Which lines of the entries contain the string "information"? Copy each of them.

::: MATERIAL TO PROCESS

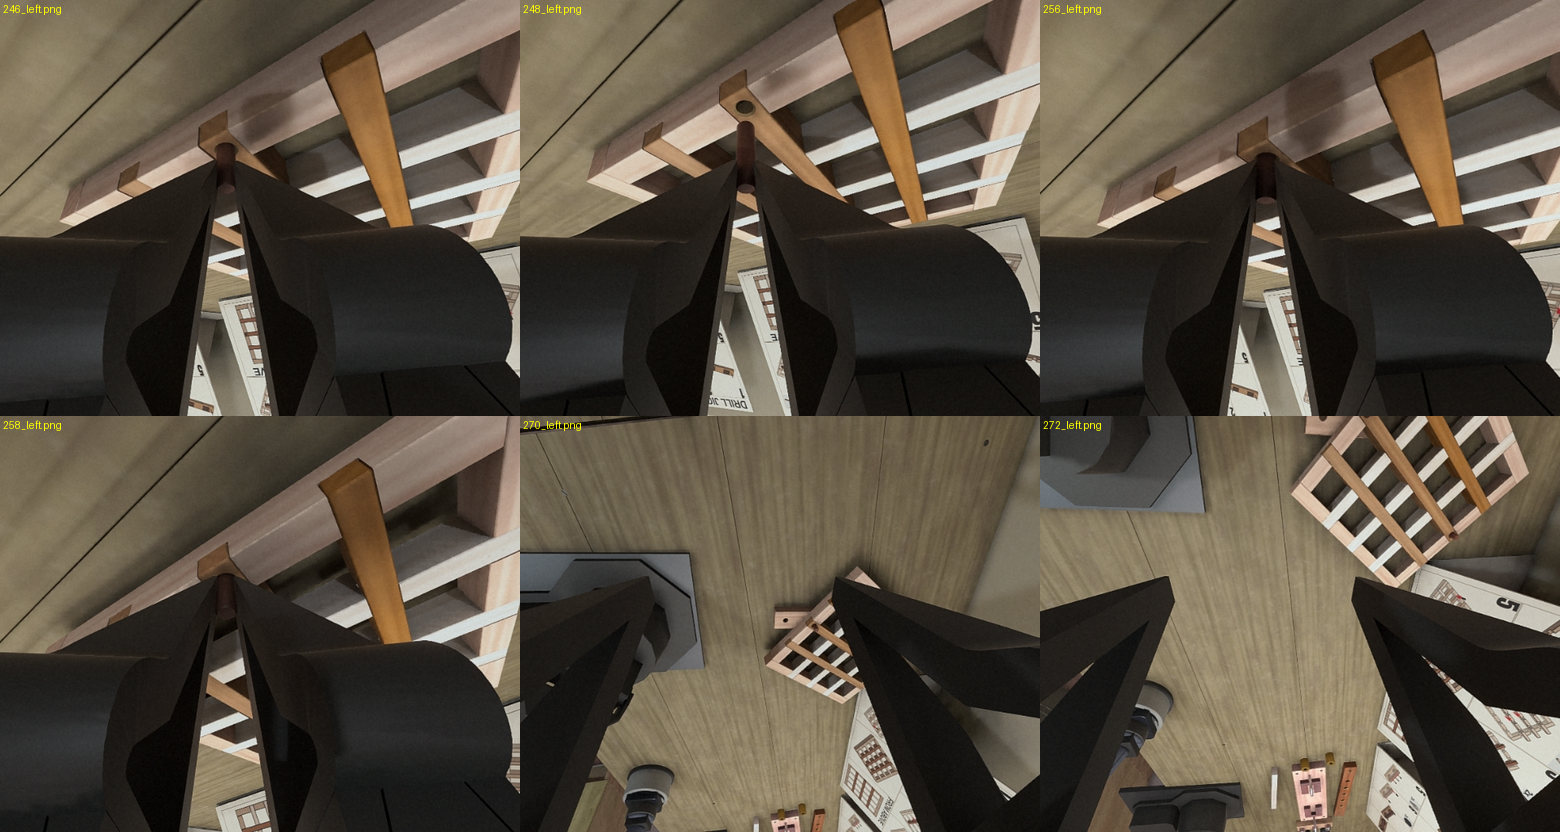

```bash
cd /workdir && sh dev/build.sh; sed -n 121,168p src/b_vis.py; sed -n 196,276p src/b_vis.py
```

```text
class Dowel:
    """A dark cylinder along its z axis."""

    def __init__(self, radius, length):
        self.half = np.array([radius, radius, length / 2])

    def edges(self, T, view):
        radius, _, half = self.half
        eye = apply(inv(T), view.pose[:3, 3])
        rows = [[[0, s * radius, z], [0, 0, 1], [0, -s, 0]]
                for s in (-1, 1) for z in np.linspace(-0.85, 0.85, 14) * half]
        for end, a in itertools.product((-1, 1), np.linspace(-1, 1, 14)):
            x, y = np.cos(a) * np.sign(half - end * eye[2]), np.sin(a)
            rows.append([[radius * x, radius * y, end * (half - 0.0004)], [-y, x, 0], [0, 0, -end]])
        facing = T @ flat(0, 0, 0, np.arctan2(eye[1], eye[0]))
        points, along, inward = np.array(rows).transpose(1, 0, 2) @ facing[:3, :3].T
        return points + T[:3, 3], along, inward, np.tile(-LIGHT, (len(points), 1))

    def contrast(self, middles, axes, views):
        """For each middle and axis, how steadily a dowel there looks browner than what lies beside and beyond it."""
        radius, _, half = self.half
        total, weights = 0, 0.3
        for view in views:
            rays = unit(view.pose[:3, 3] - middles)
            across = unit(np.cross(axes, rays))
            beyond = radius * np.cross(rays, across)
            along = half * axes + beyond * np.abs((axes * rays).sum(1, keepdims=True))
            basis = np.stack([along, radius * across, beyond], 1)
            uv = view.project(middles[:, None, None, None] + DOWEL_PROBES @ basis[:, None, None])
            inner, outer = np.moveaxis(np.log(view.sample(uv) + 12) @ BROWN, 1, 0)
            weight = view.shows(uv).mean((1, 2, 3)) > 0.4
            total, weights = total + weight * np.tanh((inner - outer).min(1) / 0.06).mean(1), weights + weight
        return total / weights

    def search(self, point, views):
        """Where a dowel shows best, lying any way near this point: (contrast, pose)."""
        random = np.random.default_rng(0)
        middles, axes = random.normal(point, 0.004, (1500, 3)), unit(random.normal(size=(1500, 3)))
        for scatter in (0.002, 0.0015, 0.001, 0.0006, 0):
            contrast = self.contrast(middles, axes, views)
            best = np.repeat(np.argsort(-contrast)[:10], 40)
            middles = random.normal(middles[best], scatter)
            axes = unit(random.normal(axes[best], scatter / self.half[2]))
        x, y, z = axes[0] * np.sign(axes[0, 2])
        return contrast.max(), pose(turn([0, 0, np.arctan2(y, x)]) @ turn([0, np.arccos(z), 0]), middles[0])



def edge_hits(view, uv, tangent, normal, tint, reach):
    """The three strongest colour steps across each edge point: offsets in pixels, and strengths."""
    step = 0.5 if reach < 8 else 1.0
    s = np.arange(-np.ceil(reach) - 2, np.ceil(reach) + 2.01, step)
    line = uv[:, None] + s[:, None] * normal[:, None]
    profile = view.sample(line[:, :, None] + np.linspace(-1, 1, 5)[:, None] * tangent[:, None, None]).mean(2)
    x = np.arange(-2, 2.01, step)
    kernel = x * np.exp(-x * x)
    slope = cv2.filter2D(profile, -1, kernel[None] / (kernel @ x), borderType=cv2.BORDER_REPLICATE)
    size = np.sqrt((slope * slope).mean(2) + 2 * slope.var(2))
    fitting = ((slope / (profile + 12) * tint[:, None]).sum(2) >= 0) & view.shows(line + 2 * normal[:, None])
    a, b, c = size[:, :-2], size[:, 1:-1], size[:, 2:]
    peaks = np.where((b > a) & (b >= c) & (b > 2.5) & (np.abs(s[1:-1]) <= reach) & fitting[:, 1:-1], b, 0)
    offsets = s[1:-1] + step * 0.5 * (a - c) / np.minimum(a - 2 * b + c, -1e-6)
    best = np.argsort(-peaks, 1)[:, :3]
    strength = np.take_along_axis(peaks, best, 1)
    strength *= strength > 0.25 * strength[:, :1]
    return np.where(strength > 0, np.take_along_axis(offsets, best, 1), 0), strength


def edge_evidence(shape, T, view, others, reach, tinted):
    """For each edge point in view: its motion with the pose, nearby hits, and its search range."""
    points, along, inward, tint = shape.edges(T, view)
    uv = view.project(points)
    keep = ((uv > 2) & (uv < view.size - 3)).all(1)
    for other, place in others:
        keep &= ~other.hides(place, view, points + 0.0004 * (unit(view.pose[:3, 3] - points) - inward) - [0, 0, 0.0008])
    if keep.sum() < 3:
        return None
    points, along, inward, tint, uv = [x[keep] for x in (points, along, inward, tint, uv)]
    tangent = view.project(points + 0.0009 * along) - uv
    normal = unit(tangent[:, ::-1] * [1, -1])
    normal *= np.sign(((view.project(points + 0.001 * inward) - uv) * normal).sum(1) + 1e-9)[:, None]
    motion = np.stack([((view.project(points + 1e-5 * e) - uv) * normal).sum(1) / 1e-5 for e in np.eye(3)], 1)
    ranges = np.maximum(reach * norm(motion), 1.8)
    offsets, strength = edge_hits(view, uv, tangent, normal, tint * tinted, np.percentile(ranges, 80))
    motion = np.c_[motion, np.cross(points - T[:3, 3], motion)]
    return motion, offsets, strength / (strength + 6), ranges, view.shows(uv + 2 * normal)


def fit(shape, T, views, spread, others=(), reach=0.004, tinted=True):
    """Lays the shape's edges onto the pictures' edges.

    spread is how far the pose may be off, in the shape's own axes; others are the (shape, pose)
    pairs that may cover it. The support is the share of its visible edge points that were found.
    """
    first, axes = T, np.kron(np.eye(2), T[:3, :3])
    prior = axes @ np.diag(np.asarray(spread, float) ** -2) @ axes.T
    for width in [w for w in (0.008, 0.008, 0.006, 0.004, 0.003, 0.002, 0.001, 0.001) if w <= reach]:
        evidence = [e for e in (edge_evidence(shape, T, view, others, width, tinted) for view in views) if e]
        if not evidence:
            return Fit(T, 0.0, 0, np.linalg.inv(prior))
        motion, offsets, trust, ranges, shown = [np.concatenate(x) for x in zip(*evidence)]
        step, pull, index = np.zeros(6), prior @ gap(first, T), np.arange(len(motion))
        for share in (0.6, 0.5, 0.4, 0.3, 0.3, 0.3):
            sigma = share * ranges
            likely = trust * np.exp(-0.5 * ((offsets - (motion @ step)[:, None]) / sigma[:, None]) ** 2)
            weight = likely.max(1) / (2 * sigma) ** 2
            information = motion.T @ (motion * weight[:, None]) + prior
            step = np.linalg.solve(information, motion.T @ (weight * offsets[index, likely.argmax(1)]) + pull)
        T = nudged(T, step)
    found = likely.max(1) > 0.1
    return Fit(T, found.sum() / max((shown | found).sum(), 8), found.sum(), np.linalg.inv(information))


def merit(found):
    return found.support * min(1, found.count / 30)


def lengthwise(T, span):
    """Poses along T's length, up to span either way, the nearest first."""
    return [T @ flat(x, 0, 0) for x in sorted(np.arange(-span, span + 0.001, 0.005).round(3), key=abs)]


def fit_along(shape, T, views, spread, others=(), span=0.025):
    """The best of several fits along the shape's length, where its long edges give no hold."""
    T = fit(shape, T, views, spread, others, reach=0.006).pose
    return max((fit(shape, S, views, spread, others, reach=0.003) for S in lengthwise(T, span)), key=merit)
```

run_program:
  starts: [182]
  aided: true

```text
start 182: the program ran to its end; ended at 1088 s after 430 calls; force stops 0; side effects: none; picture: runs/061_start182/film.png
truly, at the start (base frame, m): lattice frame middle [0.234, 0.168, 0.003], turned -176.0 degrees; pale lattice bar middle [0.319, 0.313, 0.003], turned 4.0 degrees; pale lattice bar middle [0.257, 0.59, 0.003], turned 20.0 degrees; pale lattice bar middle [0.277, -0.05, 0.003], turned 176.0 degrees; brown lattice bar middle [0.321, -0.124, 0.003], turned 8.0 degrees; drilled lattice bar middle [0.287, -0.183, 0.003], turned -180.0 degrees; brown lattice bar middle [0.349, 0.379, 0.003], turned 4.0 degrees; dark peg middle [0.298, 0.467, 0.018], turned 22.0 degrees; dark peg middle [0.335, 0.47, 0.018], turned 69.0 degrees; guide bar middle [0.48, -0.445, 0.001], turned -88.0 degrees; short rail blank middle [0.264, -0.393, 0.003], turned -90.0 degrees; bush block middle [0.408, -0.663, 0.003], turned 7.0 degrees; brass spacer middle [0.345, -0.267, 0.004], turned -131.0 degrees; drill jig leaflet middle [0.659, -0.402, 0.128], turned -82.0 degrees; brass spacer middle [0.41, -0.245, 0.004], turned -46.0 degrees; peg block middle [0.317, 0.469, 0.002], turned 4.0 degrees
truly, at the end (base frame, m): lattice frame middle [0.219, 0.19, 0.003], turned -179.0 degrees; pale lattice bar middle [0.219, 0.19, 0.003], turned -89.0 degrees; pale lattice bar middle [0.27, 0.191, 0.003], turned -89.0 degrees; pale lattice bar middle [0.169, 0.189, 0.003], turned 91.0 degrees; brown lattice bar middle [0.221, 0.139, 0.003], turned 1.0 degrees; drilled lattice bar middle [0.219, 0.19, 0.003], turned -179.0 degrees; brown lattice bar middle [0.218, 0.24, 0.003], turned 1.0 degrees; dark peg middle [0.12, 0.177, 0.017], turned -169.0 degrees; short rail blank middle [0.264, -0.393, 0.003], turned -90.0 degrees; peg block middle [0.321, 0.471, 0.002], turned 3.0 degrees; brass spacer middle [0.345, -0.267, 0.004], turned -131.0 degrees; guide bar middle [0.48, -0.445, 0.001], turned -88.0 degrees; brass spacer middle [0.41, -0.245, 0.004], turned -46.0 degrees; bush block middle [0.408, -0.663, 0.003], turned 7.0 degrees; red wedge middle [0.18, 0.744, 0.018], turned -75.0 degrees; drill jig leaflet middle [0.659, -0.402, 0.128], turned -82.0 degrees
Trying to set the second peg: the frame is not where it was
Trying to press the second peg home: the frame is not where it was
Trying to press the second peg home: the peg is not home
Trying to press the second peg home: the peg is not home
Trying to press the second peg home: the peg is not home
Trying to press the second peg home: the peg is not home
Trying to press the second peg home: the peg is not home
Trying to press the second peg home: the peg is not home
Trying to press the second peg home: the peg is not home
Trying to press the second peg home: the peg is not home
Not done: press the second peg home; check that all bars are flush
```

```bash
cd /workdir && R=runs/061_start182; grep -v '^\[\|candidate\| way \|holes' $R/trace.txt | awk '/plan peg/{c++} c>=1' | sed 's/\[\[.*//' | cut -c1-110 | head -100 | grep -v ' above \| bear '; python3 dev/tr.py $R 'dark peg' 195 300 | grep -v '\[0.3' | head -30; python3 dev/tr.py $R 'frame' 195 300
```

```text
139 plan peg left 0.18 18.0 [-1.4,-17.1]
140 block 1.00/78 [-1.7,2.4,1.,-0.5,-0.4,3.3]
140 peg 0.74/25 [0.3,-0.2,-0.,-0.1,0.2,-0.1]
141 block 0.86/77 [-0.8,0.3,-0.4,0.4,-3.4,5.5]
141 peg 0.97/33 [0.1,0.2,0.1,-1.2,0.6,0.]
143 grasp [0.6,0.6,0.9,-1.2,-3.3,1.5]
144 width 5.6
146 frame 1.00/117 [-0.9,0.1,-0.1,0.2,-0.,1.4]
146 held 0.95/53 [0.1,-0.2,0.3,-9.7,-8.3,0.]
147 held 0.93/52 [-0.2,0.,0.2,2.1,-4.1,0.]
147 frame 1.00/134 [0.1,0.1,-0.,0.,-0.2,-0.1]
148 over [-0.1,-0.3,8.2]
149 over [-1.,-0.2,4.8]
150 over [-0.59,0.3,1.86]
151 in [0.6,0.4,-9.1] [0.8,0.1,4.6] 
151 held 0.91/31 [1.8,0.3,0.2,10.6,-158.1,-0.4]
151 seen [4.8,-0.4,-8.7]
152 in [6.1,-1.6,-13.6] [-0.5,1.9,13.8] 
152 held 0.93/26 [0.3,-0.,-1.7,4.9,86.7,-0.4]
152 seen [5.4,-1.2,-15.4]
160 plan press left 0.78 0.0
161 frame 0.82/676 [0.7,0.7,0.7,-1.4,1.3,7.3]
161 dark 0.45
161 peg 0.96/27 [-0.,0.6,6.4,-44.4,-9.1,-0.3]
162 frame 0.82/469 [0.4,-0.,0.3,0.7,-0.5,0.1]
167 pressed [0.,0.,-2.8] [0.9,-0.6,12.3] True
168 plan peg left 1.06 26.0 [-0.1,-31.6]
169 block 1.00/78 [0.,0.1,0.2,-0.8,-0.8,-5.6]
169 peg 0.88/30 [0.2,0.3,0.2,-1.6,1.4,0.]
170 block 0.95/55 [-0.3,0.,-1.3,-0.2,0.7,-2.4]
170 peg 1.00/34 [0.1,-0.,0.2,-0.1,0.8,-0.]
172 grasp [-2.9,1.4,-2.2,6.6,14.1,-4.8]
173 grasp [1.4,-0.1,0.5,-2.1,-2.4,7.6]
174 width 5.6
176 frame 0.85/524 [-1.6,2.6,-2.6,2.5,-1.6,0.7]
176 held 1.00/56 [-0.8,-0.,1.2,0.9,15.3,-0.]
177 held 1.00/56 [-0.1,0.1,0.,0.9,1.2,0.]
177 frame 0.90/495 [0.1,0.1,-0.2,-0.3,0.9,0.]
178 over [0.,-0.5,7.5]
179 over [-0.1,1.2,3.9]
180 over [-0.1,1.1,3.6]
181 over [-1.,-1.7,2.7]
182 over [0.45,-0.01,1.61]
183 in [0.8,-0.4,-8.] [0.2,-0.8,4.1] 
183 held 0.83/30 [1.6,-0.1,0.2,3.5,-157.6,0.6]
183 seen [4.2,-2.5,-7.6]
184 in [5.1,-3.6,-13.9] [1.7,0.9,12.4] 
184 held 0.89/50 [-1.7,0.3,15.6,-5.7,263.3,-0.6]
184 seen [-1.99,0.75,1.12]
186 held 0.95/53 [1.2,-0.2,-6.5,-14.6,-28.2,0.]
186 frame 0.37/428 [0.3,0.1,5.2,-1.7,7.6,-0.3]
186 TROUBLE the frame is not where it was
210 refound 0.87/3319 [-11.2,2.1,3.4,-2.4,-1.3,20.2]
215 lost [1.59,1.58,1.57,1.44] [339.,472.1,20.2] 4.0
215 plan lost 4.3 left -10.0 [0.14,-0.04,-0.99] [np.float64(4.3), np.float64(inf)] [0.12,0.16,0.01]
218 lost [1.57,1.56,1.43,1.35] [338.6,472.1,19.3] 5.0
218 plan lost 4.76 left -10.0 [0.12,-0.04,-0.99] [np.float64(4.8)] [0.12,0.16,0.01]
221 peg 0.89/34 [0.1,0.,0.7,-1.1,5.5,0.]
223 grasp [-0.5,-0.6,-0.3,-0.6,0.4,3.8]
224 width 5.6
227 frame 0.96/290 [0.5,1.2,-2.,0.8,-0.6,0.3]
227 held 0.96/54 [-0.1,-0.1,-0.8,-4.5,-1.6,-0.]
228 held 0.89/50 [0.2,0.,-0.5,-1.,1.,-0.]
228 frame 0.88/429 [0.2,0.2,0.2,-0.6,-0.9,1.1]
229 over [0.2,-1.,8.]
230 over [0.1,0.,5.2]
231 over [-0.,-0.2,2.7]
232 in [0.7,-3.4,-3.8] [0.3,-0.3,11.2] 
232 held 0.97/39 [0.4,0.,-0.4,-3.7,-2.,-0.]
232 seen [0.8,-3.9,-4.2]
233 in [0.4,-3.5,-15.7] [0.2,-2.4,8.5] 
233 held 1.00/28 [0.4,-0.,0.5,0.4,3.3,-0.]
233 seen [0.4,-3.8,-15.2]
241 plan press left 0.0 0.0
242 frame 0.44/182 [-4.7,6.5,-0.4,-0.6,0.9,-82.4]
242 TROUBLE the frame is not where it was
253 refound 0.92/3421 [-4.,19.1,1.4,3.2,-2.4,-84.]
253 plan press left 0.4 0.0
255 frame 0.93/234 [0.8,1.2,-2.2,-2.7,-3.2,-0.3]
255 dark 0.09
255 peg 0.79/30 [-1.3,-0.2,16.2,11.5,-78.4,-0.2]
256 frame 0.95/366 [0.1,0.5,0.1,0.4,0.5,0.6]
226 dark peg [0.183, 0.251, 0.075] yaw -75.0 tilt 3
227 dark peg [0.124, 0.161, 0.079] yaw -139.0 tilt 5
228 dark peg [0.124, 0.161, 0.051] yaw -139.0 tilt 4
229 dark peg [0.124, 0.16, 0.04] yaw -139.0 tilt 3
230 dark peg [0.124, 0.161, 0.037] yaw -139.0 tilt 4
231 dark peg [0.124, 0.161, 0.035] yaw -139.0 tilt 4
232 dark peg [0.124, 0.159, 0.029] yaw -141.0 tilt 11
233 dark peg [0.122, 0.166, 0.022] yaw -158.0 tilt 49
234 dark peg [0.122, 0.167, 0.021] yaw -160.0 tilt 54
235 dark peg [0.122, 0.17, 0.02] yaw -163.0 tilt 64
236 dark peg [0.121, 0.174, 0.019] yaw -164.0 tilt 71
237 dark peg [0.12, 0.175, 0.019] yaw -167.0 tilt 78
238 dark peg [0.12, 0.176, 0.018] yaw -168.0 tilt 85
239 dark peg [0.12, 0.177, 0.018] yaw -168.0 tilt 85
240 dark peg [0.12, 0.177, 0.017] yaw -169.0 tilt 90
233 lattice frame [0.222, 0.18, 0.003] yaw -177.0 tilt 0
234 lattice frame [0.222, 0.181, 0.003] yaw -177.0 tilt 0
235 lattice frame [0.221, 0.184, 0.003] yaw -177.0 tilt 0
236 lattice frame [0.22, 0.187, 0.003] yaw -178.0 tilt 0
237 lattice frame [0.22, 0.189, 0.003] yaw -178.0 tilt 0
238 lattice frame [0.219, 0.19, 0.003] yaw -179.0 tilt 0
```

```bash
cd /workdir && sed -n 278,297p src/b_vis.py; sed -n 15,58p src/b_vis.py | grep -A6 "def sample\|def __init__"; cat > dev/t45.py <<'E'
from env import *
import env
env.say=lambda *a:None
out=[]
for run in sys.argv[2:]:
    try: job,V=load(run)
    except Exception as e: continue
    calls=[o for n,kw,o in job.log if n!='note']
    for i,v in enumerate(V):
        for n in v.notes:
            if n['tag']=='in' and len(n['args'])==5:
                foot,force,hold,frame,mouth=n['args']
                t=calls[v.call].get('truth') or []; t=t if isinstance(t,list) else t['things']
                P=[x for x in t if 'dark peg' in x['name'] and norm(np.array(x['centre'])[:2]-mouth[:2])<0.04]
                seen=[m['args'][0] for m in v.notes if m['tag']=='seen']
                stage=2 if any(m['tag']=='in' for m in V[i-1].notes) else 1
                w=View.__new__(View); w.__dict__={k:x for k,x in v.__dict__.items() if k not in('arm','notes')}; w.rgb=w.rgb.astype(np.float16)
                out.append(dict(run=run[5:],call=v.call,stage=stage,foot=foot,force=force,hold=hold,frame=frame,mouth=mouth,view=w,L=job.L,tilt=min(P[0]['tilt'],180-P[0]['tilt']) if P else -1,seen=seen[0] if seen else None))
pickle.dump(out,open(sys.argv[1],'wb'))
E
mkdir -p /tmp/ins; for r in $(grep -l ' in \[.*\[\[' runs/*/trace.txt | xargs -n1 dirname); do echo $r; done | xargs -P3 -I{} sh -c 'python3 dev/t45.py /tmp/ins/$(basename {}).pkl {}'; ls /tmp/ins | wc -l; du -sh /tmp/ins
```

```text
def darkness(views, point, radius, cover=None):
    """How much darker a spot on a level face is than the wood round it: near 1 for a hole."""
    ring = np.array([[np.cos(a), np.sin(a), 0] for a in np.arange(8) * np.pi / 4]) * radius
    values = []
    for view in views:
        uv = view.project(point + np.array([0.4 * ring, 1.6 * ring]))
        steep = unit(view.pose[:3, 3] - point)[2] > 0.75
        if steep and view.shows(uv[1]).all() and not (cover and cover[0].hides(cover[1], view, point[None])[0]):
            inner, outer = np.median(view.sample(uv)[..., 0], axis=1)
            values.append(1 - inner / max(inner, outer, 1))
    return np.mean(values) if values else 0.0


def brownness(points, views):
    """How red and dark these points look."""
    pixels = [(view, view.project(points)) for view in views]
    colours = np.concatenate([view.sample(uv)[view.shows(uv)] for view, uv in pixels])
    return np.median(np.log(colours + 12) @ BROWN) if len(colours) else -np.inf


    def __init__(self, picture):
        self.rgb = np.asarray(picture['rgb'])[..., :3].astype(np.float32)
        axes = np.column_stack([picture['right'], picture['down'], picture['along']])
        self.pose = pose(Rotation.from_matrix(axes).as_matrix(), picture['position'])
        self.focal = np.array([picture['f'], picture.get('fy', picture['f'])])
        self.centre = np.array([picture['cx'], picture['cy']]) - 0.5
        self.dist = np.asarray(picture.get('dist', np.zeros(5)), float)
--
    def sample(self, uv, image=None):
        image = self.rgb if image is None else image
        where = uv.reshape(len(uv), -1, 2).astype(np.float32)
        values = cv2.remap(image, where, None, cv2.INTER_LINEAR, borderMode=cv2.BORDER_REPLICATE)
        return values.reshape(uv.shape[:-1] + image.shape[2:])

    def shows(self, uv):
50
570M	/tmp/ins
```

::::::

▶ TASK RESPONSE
            information = motion.T @ (motion * weight[:, None]) + prior
            step = np.linalg.solve(information, motion.T @ (weight * offsets[index, likely.argmax(1)]) + pull)
    return Fit(T, found.sum() / max((shown | found).sum(), 8), found.sum(), np.linalg.inv(information))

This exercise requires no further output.